The news of impending peace in South Africa spread fast. The mood of the country lightened and families began planning welcome home parties to greet their husbands, sons and brothers who had fought valiantly for three long years.
Georgie lost no time in postponing her wedding arrangements and she wrote to Laura saying there was no immediate hurry in making her wedding dress.
‘I’m looking forward to meeting Henry,’ Shane said warmly. He’d agreed that they should delay their own plans until Henry returned and suggested they have a bigger wedding than originally planned.

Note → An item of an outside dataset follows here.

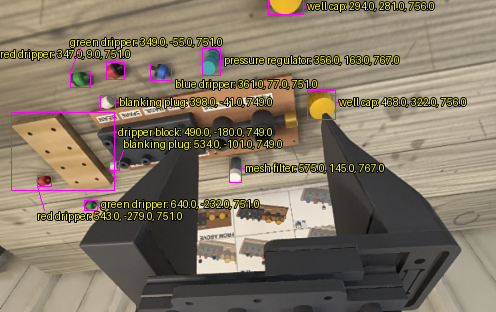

‘Why don’t we ask all your neighbours to join in the fun? And the people who work for you? I can supply barrels of beer by the dozen and we could roast a couple of hogs and maybe a couple of calves in the yard and give everyone a real party. Your piper could play for dancing in the barn and we could have a real knees-up! My family are going to expect a real show! Not a poncey gathering where people sip wine from tiny glasses and keep their gloves on all night.’
Georgie’s eyes widened. What would her mother say to these outlandish suggestions? Even her sisters would be slightly appalled if her wedding resembled that of a rough farmer’s daughter, with beer and dancing in the barn. ‘I think it might be rather avant-garde to have that sort of wedding,’ she said cautiously.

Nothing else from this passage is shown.